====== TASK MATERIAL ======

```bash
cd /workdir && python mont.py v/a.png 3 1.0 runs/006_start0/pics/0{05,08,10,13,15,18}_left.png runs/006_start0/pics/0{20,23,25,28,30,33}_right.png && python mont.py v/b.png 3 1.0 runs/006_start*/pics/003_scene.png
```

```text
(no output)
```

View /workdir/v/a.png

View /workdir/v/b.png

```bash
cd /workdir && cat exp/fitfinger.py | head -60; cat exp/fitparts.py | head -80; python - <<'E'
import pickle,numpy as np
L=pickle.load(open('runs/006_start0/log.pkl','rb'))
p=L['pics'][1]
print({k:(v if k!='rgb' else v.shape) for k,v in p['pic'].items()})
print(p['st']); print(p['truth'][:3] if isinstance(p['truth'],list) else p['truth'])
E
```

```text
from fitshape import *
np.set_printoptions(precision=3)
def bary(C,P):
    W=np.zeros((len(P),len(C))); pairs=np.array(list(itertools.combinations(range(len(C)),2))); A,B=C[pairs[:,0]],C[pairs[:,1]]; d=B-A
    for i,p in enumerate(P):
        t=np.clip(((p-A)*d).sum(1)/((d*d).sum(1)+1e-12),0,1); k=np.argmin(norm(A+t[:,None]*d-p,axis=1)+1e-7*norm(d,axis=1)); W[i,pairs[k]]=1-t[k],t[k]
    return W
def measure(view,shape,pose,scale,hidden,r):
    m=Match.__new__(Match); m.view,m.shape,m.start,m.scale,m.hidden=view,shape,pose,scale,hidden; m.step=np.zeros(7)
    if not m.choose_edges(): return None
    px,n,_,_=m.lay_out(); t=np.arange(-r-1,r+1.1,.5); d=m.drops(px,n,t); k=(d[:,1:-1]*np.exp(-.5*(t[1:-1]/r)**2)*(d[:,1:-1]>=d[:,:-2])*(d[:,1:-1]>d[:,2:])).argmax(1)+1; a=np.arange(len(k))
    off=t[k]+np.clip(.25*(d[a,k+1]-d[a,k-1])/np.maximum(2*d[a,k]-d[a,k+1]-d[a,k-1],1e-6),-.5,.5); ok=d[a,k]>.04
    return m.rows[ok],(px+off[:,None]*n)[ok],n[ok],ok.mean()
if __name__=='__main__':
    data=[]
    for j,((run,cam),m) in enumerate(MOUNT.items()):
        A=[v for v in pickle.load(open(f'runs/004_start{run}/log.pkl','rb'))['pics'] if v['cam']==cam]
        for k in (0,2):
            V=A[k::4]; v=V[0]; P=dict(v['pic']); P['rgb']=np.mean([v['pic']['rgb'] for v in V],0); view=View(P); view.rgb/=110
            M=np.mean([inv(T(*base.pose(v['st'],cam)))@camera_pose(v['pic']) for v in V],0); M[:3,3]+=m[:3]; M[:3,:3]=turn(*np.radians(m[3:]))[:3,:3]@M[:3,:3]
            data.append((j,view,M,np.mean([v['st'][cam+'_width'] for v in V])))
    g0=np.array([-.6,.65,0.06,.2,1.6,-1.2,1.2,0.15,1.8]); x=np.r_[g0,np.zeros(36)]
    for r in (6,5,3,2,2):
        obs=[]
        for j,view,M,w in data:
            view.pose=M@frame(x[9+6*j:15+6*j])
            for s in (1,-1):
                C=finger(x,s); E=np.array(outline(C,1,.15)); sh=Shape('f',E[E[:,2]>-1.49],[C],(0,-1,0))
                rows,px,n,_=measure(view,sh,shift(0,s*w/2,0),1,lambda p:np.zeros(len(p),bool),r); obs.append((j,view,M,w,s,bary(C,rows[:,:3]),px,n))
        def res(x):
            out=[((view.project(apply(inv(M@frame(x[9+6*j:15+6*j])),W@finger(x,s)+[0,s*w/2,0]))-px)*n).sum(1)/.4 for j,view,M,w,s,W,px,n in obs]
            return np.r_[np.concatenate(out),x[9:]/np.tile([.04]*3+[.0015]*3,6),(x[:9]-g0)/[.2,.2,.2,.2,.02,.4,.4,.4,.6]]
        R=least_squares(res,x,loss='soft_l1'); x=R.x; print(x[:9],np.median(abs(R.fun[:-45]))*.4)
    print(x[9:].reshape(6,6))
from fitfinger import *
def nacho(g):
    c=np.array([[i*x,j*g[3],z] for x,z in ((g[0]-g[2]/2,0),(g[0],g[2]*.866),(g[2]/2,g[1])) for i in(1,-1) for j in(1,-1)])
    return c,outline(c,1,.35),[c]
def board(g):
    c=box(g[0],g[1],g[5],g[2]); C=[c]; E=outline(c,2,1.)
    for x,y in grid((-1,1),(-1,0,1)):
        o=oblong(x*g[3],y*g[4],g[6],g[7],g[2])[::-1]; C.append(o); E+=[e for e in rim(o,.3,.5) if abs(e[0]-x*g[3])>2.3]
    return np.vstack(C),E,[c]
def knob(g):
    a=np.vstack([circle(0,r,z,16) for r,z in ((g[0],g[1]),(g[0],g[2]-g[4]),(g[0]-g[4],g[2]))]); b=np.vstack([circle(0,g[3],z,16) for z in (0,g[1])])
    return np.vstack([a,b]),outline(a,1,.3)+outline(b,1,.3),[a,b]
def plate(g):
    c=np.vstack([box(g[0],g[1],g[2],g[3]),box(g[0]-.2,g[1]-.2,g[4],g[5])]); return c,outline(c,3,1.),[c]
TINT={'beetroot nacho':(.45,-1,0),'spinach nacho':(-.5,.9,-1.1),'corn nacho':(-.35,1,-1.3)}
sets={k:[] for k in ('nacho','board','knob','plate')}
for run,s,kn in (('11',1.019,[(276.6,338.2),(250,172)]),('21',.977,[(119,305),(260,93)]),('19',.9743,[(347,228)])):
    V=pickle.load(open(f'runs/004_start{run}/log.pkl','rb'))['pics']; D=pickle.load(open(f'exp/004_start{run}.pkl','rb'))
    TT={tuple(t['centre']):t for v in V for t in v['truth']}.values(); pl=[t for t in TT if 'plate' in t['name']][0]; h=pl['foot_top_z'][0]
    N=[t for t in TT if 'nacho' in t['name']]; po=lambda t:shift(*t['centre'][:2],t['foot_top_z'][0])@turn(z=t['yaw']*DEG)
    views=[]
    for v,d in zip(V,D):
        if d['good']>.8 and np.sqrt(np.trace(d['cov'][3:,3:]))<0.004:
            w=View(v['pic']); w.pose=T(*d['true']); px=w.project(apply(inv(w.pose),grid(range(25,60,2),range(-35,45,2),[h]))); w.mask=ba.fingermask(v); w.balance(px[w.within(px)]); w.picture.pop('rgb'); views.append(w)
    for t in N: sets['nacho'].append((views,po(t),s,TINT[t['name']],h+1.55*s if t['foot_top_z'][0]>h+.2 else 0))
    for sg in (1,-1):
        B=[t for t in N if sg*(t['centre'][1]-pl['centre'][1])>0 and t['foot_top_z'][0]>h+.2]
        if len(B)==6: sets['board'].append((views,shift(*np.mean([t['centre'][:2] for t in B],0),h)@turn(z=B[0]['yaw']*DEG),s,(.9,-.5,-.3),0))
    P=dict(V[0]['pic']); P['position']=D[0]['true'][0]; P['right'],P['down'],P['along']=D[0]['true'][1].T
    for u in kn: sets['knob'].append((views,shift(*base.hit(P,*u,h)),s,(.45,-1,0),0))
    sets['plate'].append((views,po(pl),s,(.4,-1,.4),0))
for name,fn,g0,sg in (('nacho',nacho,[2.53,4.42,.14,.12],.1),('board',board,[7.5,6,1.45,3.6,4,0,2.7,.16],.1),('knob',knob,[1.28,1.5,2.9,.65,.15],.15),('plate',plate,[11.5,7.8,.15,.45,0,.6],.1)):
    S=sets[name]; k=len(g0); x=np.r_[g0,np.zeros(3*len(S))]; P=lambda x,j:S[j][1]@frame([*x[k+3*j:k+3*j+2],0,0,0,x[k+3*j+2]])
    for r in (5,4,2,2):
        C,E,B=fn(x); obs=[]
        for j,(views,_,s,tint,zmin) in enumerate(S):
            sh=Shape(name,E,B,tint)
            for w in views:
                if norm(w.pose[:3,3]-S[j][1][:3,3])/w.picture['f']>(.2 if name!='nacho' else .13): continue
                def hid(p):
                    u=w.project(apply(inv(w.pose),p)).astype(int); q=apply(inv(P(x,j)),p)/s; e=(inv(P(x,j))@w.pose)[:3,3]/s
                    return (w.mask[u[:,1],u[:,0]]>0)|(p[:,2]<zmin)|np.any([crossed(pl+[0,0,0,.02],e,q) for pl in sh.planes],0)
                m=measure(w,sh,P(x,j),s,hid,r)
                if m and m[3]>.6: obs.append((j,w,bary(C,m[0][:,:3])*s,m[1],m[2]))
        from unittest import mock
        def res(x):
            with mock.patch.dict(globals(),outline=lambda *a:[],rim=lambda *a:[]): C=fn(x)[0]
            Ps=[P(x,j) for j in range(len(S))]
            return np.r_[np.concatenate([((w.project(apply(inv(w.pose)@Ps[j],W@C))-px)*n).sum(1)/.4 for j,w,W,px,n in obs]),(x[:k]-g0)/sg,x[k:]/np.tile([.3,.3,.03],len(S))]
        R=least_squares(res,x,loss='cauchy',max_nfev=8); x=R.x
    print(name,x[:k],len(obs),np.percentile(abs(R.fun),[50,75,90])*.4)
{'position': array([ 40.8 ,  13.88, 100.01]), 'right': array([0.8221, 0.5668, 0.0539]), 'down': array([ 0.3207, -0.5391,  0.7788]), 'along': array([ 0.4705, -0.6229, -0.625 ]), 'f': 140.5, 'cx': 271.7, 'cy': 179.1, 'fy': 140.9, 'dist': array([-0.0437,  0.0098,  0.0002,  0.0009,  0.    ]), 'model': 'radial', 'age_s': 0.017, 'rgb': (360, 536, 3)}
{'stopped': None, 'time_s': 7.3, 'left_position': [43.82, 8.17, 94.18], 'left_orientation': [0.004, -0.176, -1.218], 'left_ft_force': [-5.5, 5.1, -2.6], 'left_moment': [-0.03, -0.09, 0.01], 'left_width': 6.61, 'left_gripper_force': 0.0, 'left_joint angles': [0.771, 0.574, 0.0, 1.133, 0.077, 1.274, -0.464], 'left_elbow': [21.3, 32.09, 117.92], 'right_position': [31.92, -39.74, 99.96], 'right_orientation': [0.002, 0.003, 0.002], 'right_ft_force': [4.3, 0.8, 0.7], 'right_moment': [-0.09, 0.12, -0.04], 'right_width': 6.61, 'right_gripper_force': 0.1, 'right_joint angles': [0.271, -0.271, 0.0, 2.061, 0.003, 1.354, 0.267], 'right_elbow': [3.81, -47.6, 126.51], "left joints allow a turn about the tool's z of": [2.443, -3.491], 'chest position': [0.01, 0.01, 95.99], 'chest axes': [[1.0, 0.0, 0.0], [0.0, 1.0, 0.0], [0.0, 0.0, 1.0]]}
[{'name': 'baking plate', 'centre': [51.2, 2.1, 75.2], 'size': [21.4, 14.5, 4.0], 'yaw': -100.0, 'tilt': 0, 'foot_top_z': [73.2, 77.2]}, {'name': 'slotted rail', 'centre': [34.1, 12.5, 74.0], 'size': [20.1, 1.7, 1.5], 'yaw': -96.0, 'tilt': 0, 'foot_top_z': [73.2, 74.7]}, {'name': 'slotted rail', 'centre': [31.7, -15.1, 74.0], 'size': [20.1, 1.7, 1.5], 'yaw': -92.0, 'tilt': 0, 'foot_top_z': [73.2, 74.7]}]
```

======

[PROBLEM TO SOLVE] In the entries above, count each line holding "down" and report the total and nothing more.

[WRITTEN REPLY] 2